Chen heard more rotors up above. He raised his face, using his hand to shield himself from the rain. In the air above he could see dim red lights illuminating four smaller, sleeker, more deadly-looking helicopters circling around them, like birds of prey coolly regarding the ground, waiting for their moment to pounce.
And who knew what lethal weapons he didn’t see.
Zhao gestured for Chen to board the craft.
“My phone… my slate…” Chen shouted to be heard over the rain and the roar of the rotors.
Zhao nodded and yelled back, “They’ll be returned to you at the appropriate time.”
They suspect me too, Chen thought with dread.
He’d been ready to accept death hours ago, but now he very much wanted to live. And to do so, he had to persuade Bo Jintao that he wasn’t a threat. Chen boarded the helicopter, a chill sinking into him from more than the rain. Zhao boarded after him, and then they were aloft.
From the air Chen got his first look at Shanghai. Then he understood.
They flew through the urban canyons between lifeless skyscrapers, their escort helicopters flanking them. The city was a wasteland. Where there should have been light, there was darkness. A dim flicker of candles or flashlights shone in some windows. Down below, on the streets, there were fires. The immobile hulks of cars littered the roads. Water flowed around them. Soldiers manned checkpoints, directed spotlights from place to place. As they passed over an expensive block an explosion sounded, and then the sharp report of automatic weapons.
He saw people in the street, a mob of them pressing against a store front. Looters. The mob moved forward, and from the doorway he saw the flare of gunfire.
Then the chopper was past and he lost sight of them.
Face pale, Chen turned to Zhao next to him. “What happened?”

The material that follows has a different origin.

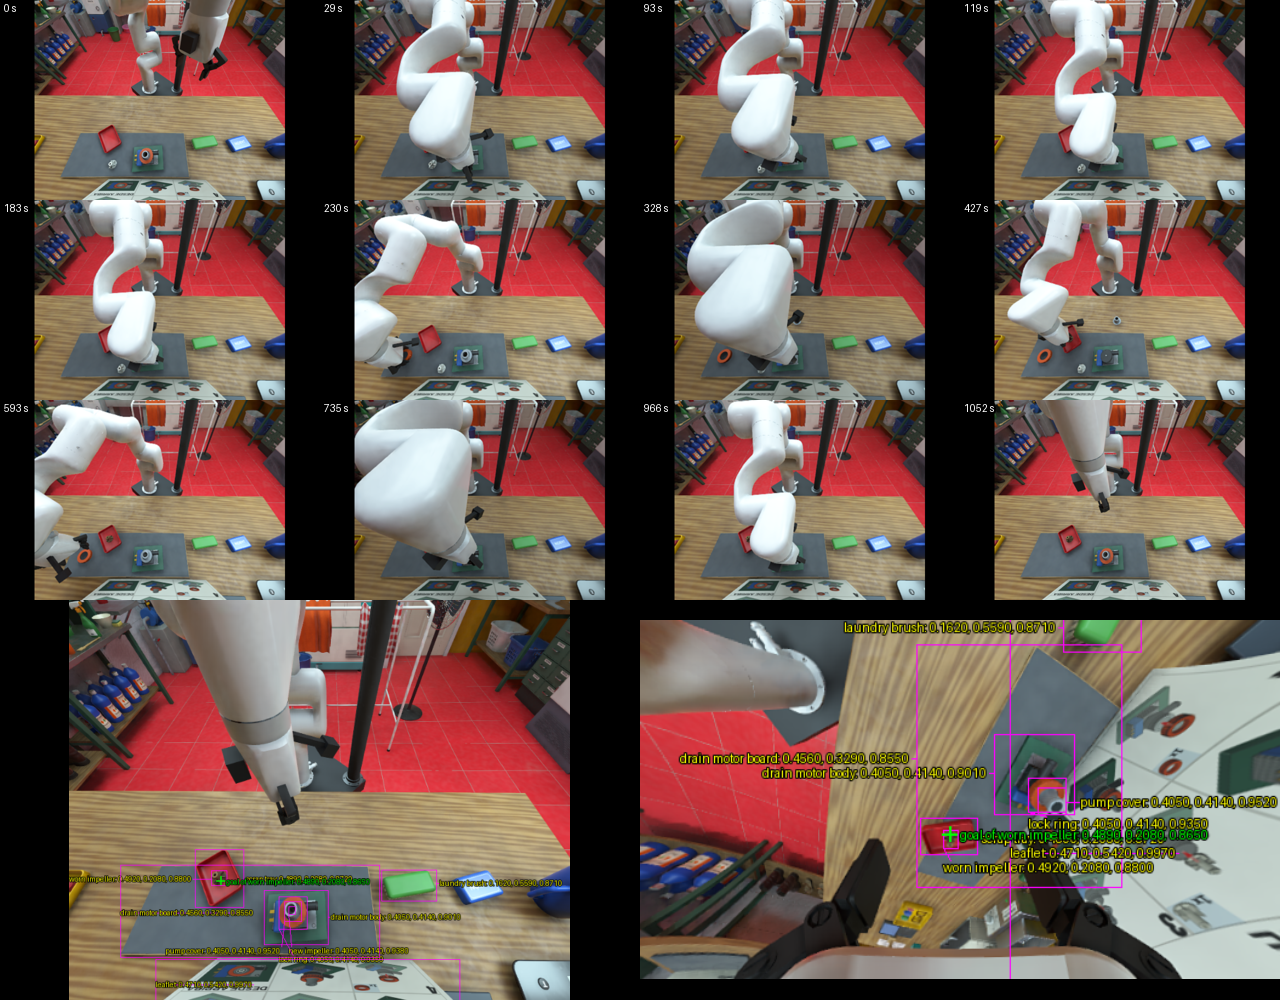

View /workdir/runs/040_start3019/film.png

“The most damaging cyber-attack of all time, Professor. It disabled the on-board computers of hundreds of thousands of cars, sent electrical surges that destroyed hundreds of power substations, knocked out the trains, the ferry terminal, the public safety surveillance systems. Even the sewers. The intelligent water routing that separates waste water and rainwater has failed, and so now we have raw sewage flooding the streets.”
Chen couldn’t breathe. Could Su-Yong have done this?
“My daughter?” he asked.
“Safe,” Zhao said. “We have men with her.”
Chen nodded.
“Deaths?” he asked.
“Hundreds so far,” Zhao said. “Car crashes. Fires. We have thousands trapped in subways that are filling up with water. And violence. People know the delivery trucks will not be running tomorrow. So they loot the stores, steal from each other. Billions of yuan of damage, at least.”